3 – Le travail
Le premier jour, Laura, ma voisine de bureau, installe sur l’ordinateur qu’on me confie la version d’un fameux logiciel allemand, utilisé par les traducteurs professionnels du monde entier. Il est à la traduction ce que Photoshop est au trucage de photos. L’achat d’une simple licence d’utilisation se chiffre à plusieurs centaines d’euros.
Au fil du processus, je découvre avec surprise que Laura est en train d’installer, sans scrupule apparent, une version piratée du logiciel, dotée d’un crack élaboré simulant l’achat d’une licence. Une erreur se produit. Réaction de Laura : « C’est bizarre, je l’ai installé comme ça sur tous les ordinateurs de notre département, et je n’ai jamais eu de problème ! »
Le département en question se trouve être le pôle Recherche et développement, dont l’un des principaux projets est la traduction du logiciel-phare de YY.
Mon travail consiste à traduire l’interface utilisateur de ce logiciel de gestion d’entreprise. Près d’une centaine de milliers de phrases dans sa dernière version, qui l’eût cru ? Et combien de travailleurs de l’ombre, avec moi œuvrant à ce labeur de Sisyphe, et comme moi, payés au lance-pierre ? (Sans mauvais jeux de mots.)
On me confie de longues listes de termes abscons, recensés sur une colonne de feuille de calcul Excel ; je dois traduire chacune de ces phrases dans la colonne voisine. De temps à autre, je me réveille de la torpeur dans laquelle me plonge ce travail abrutissant et répétitif pour me délecter de quelque perle de traduction.
Aperçus divers, issus du module « Gestion des Ressources humaines » :
“Nature of political affiliation is abnormal!”
“Current Doc has been executed. You can’t unapprove!”
“The date of death cannot be earlier than the start date of the current employment record.”
La difficulté principale de la tâche ne tient pas tant à l’obscurité des termes individuels qu’à la conjonction redoutable de deux langues résolument obscures : le chinois, et l’informatique.
Qui, dans sa vie, ne s’est trouvé jeté dans d’effarants abîmes de perplexité par quelque cryptique message d’erreur sur un écran d’ordinateur – un message au contenu incompréhensible, mais annonciateur sans le moindre doute possible de longues heures de douleur et de désespoir, face à l’obstination malveillante de la machine ?

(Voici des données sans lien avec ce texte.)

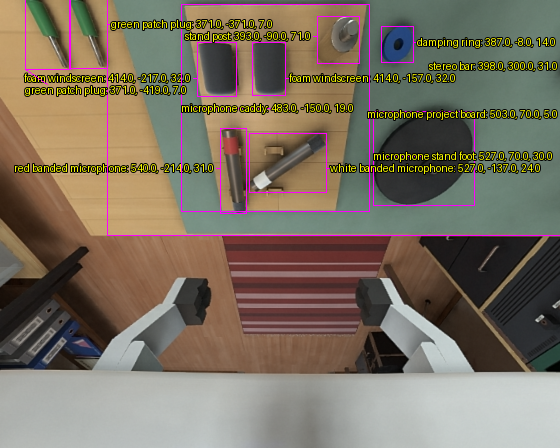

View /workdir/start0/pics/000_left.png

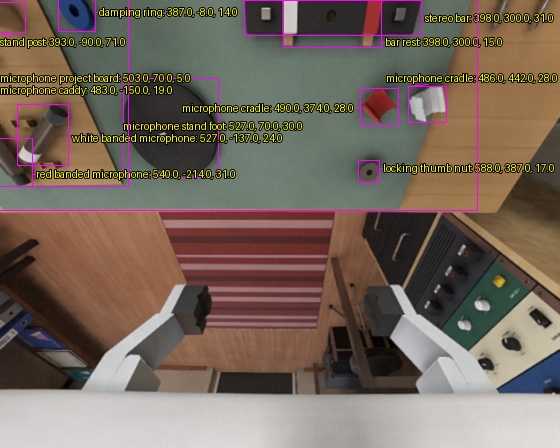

Eh bien, imaginez ces mêmes messages d’erreurs, en chinois. Même pour l’utilisateur maîtrisant cet idiome correctement, les messages mécaniquement crachés par l’ordinateur ne peuvent atteindre la même clarté qu’en anglais ou en français. Le chinois est une langue éminemment concise, à la grammaire très flexible, dont nombre d’énoncés ne sont compréhensibles qu’avec l’aide cruciale d’éléments de contexte.
Il arrive donc très souvent que mes phrases à traduire puissent avoir jusqu’à trois ou quatre significations différentes, selon le contexte d’affichage, qui m’est inconnu… Sans même parler de l’absence de toute ponctuation, et des erreurs de programmation – pour lesquelles des têtes devront rouler, sitôt que je serai devenu secrétaire général du Parti.
De ce fait, je commets de nombreuses inexactitudes de traduction ; et celles-ci font les choux gras de Belinda, l’employée de YY qui relit systématiquement mon travail. Je n’ai rien contre cette règle, ni contre Belinda – excepté le fait que cette dernière est chinoise, et que ses notes de corrections sont souvent rédigées dans un anglais pour le moins approximatif. Au moins cela me donne-t-il l’occasion de me moquer d’elle dans mon coin, avec beaucoup de plaisir aigre, et d’ainsi étaler un peu de baume sur ma fierté blessée.
Par ailleurs, de la même manière que je suis payé au nombre de caractères traduits, Belinda est payée au nombre d’erreurs détectées. Du moins, je préfère lui laisser le bénéfice du doute, et ainsi expliquer le degré pathologique de chipotage auquel mes traductions sont soumises entre ses mains. Mais tout a des limites, et il n’est pas impossible que mes compétences s’améliorant, la pauvre Belinda ne puisse raisonnablement dénicher la moindre erreur dans mes traductions, et se trouve ainsi privée de tout salaire !
Une nouvelle raison pour moi de prendre garde à ne point devenir trop parfait.